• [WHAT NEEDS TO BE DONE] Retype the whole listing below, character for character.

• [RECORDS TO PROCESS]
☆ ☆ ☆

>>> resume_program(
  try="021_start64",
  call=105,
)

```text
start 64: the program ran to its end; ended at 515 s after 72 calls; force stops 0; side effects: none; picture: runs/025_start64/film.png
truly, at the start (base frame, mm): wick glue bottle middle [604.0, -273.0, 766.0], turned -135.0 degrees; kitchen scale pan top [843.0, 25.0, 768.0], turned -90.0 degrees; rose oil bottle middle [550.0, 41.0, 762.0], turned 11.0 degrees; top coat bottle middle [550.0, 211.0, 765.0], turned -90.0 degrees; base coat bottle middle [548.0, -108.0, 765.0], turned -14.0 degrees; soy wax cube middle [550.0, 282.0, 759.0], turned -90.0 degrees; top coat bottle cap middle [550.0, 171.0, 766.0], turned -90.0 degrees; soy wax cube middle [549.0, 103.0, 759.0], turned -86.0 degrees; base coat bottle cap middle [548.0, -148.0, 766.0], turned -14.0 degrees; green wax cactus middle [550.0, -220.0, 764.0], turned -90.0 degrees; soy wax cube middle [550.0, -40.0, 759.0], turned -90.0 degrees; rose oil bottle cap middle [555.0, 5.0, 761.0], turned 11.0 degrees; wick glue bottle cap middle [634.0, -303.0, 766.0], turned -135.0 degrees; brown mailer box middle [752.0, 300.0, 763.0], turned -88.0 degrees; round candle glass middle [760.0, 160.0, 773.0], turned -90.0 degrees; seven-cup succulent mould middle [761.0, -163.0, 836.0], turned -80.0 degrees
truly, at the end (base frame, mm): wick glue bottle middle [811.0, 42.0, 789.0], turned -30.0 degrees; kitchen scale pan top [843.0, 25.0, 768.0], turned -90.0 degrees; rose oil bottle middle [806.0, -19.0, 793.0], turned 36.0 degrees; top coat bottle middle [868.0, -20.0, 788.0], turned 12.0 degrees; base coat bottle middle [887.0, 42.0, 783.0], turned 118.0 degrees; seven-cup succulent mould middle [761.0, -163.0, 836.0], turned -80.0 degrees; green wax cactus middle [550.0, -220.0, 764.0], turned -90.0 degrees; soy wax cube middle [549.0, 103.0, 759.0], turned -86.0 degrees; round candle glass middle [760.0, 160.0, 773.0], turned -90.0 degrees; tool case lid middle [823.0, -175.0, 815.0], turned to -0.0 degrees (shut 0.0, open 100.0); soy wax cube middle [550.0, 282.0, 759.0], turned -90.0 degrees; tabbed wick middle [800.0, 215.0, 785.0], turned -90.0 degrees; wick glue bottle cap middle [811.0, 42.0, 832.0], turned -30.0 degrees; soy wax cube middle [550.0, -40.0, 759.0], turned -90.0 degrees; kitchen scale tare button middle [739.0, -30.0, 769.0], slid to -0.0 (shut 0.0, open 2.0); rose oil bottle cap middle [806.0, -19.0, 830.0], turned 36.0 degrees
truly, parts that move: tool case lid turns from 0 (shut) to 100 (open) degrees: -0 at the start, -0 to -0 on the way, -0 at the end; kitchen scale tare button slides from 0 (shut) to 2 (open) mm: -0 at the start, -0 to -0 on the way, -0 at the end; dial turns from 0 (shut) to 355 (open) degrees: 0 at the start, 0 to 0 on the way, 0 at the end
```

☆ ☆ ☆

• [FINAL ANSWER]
>>> resume_program(
  try="021_start64",
  call=105,
)

```text
start 64: the program ran to its end; ended at 515 s after 72 calls; force stops 0; side effects: none; picture: runs/025_start64/film.png
truly, at the start (base frame, mm): wick glue bottle middle [604.0, -273.0, 766.0], turned -135.0 degrees; kitchen scale pan top [843.0, 25.0, 768.0], turned -90.0 degrees; rose oil bottle middle [550.0, 41.0, 762.0], turned 11.0 degrees; top coat bottle middle [550.0, 211.0, 765.0], turned -90.0 degrees; base coat bottle middle [548.0, -108.0, 765.0], turned -14.0 degrees; soy wax cube middle [550.0, 282.0, 759.0], turned -90.0 degrees; top coat bottle cap middle [550.0, 171.0, 766.0], turned -90.0 degrees; soy wax cube middle [549.0, 103.0, 759.0], turned -86.0 degrees; base coat bottle cap middle [548.0, -148.0, 766.0], turned -14.0 degrees; green wax cactus middle [550.0, -220.0, 764.0], turned -90.0 degrees; soy wax cube middle [550.0, -40.0, 759.0], turned -90.0 degrees; rose oil bottle cap middle [555.0, 5.0, 761.0], turned 11.0 degrees; wick glue bottle cap middle [634.0, -303.0, 766.0], turned -135.0 degrees; brown mailer box middle [752.0, 300.0, 763.0], turned -88.0 degrees; round candle glass middle [760.0, 160.0, 773.0], turned -90.0 degrees; seven-cup succulent mould middle [761.0, -163.0, 836.0], turned -80.0 degrees
truly, at the end (base frame, mm): wick glue bottle middle [811.0, 42.0, 789.0], turned -30.0 degrees; kitchen scale pan top [843.0, 25.0, 768.0], turned -90.0 degrees; rose oil bottle middle [806.0, -19.0, 793.0], turned 36.0 degrees; top coat bottle middle [868.0, -20.0, 788.0], turned 12.0 degrees; base coat bottle middle [887.0, 42.0, 783.0], turned 118.0 degrees; seven-cup succulent mould middle [761.0, -163.0, 836.0], turned -80.0 degrees; green wax cactus middle [550.0, -220.0, 764.0], turned -90.0 degrees; soy wax cube middle [549.0, 103.0, 759.0], turned -86.0 degrees; round candle glass middle [760.0, 160.0, 773.0], turned -90.0 degrees; tool case lid middle [823.0, -175.0, 815.0], turned to -0.0 degrees (shut 0.0, open 100.0); soy wax cube middle [550.0, 282.0, 759.0], turned -90.0 degrees; tabbed wick middle [800.0, 215.0, 785.0], turned -90.0 degrees; wick glue bottle cap middle [811.0, 42.0, 832.0], turned -30.0 degrees; soy wax cube middle [550.0, -40.0, 759.0], turned -90.0 degrees; kitchen scale tare button middle [739.0, -30.0, 769.0], slid to -0.0 (shut 0.0, open 2.0); rose oil bottle cap middle [806.0, -19.0, 830.0], turned 36.0 degrees
truly, parts that move: tool case lid turns from 0 (shut) to 100 (open) degrees: -0 at the start, -0 to -0 on the way, -0 at the end; kitchen scale tare button slides from 0 (shut) to 2 (open) mm: -0 at the start, -0 to -0 on the way, -0 at the end; dial turns from 0 (shut) to 355 (open) degrees: 0 at the start, 0 to 0 on the way, 0 at the end
```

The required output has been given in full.